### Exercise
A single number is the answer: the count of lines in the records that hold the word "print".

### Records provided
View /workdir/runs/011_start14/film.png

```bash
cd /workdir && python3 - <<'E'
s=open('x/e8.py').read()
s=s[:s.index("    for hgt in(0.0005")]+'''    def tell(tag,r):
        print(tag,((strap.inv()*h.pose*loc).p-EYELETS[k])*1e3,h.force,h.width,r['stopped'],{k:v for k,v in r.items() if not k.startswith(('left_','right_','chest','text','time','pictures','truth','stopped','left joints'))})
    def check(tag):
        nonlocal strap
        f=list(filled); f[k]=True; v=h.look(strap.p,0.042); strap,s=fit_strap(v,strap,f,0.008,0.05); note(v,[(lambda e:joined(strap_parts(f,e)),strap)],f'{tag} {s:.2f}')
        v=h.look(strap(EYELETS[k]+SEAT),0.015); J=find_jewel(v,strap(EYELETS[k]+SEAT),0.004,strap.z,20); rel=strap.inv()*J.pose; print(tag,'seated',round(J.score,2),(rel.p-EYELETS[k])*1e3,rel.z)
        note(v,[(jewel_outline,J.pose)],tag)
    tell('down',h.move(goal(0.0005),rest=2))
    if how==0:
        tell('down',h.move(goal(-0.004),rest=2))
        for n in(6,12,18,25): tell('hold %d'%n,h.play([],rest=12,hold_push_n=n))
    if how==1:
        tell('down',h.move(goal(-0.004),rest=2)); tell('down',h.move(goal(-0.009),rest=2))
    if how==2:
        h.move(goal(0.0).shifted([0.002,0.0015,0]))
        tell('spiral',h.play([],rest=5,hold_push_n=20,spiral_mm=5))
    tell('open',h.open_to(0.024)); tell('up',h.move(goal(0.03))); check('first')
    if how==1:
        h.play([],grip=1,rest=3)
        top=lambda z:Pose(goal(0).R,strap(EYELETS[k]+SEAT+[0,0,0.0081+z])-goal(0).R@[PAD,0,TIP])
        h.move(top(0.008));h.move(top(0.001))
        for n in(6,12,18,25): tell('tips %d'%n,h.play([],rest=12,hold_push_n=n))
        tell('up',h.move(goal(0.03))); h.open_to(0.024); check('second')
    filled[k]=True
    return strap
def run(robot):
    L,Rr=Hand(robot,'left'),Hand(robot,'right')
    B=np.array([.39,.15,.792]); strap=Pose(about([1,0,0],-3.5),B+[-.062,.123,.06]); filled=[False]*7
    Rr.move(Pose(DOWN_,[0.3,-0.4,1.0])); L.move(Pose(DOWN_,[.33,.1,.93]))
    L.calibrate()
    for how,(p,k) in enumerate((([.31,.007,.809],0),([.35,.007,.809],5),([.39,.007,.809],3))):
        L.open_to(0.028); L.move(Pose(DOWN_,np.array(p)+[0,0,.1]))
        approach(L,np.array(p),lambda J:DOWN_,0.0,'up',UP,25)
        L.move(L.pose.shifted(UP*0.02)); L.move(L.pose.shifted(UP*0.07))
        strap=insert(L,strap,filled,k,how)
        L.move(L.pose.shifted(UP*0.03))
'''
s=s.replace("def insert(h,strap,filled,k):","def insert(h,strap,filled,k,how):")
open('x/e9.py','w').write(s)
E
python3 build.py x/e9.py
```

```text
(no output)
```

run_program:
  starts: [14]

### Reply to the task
2